Before you even walk in the door of the IHOP, something already looks off. The front doors only shut completely when deadbolted, apparently, as one of them is always slightly open. These front doors open into a vestibule, and the combination of the cracked-open door and the air-conditioning creates a rainforest effect with condensation running down the glass doors in sheets.

Once inside, the smell immediately grabs your attention. This IHOP-specific fragrance emanates from carpet that has collected a decade or more of food spills, humidity, and desperation. The eyes dart up to avoid staring at the carpet and that’s when you notice each ceiling tile is adorned with its own unique water stain. Adding to the ceiling artwork are the randomly placed shadows, due to the fact that one out of every three light bulbs is burned out and in need of replacing.

As you’re seated, the wear patterns on the seat fabric unveils the most popular tables. We usually requested the least popular tables where the fabric remained largely intact.

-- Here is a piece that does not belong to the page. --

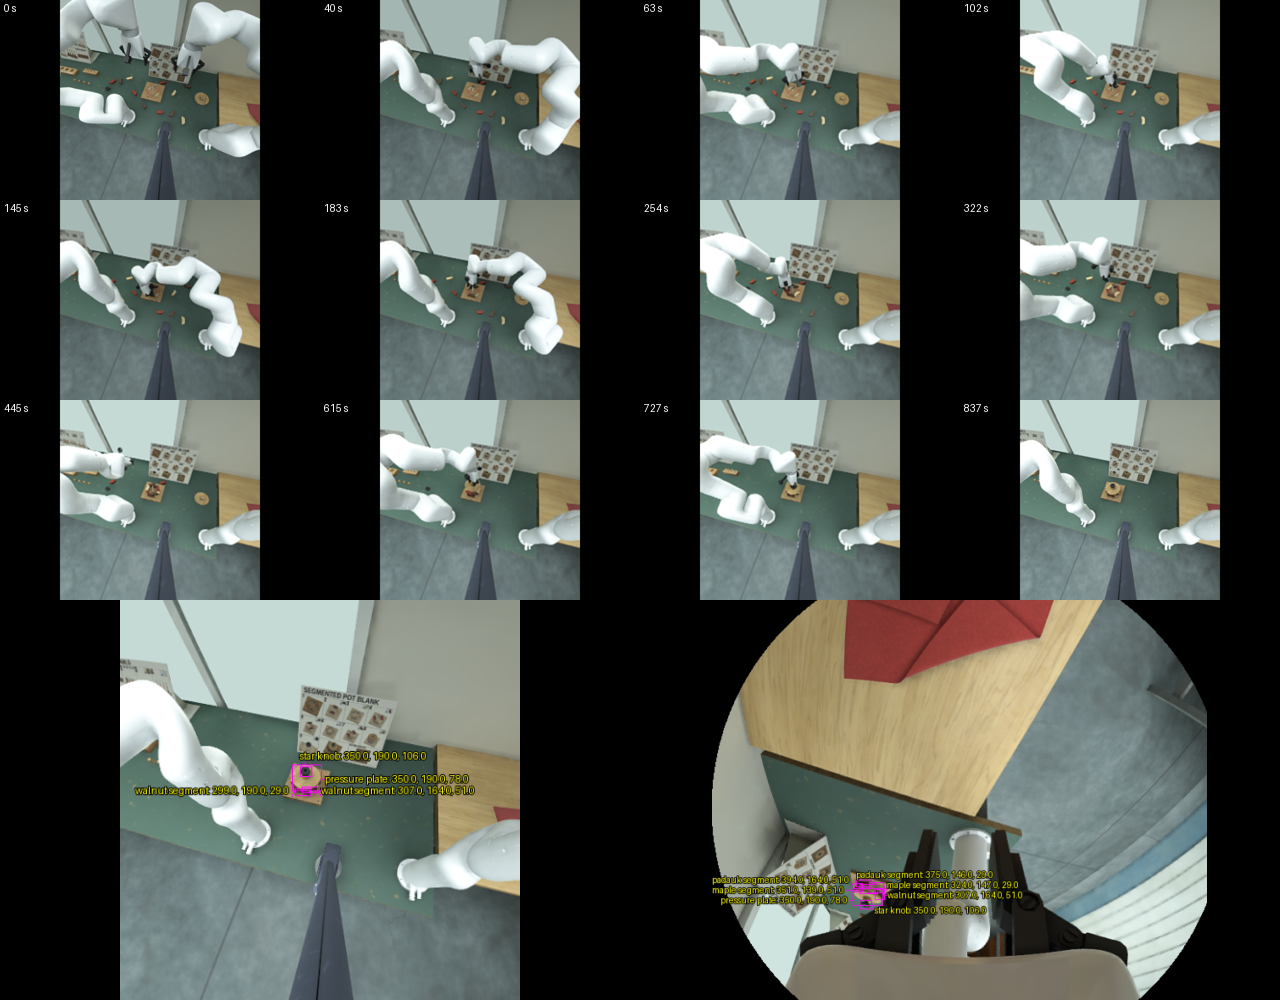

Lastly, as the server brings the menus, you stand a 50% chance of a preview of that night’s offerings from the kitchen, as wiping down the menus at this particular IHOP is a daily chore at best.

To my regret, I often pointed out every one of these issues, usually in excruciating detail, before pronouncing out loud, “This is going to be awful.” In retrospect, my behavior may not have been in the spirit of Mother’s Day.

First Impressions

How long does it take to make a first impression? Opinions vary depending upon the type of first impression we’re talking about, but the window is impossibly brief. When looking at another humanface, most experts agree the first impression is made within 500 milliseconds or less. That’s half of a second or less for you and me to size each other up and decide.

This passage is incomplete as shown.